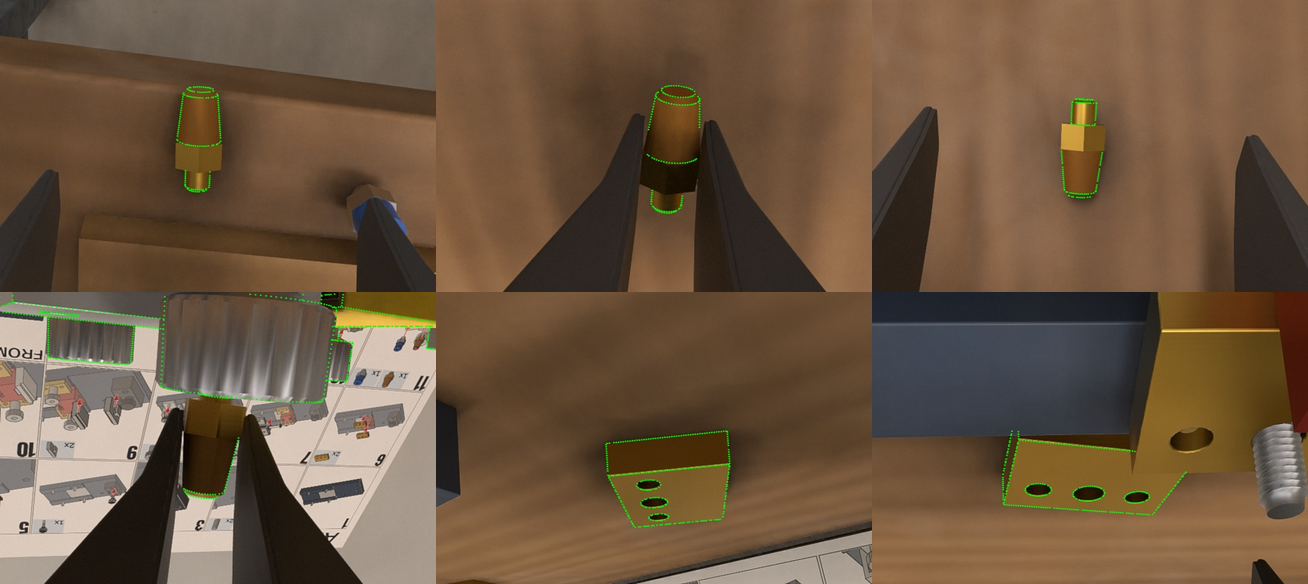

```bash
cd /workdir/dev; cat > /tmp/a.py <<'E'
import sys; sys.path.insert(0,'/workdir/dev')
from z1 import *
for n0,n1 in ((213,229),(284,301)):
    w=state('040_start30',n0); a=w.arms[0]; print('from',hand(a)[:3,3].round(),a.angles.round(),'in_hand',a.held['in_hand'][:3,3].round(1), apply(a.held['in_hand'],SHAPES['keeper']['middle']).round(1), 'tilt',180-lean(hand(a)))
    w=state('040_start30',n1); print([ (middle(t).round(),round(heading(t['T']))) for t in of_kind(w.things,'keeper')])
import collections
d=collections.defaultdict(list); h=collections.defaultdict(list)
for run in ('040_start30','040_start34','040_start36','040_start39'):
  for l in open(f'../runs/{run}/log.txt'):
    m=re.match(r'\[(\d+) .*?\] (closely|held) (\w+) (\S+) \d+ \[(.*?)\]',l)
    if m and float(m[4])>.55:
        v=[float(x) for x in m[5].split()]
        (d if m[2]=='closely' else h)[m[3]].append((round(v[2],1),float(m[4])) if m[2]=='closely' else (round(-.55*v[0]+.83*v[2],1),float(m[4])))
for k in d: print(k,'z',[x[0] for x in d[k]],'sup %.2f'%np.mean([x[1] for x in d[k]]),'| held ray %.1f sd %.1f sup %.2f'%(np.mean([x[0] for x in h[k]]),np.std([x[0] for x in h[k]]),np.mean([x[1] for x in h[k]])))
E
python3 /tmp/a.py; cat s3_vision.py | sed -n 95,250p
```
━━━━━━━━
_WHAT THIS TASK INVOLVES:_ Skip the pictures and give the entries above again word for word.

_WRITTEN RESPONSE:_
```bash
cd /workdir/dev; cat > /tmp/a.py <<'E'
import sys; sys.path.insert(0,'/workdir/dev')
from z1 import *
for n0,n1 in ((213,229),(284,301)):
    w=state('040_start30',n0); a=w.arms[0]; print('from',hand(a)[:3,3].round(),a.angles.round(),'in_hand',a.held['in_hand'][:3,3].round(1), apply(a.held['in_hand'],SHAPES['keeper']['middle']).round(1), 'tilt',180-lean(hand(a)))
    w=state('040_start30',n1); print([ (middle(t).round(),round(heading(t['T']))) for t in of_kind(w.things,'keeper')])
import collections
d=collections.defaultdict(list); h=collections.defaultdict(list)
for run in ('040_start30','040_start34','040_start36','040_start39'):
  for l in open(f'../runs/{run}/log.txt'):
    m=re.match(r'\[(\d+) .*?\] (closely|held) (\w+) (\S+) \d+ \[(.*?)\]',l)
    if m and float(m[4])>.55:
        v=[float(x) for x in m[5].split()]
        (d if m[2]=='closely' else h)[m[3]].append((round(v[2],1),float(m[4])) if m[2]=='closely' else (round(-.55*v[0]+.83*v[2],1),float(m[4])))
for k in d: print(k,'z',[x[0] for x in d[k]],'sup %.2f'%np.mean([x[1] for x in d[k]]),'| held ray %.1f sd %.1f sup %.2f'%(np.mean([x[0] for x in h[k]]),np.std([x[0] for x in h[k]]),np.mean([x[1] for x in h[k]])))
E
python3 /tmp/a.py; cat s3_vision.py | sed -n 95,250p
```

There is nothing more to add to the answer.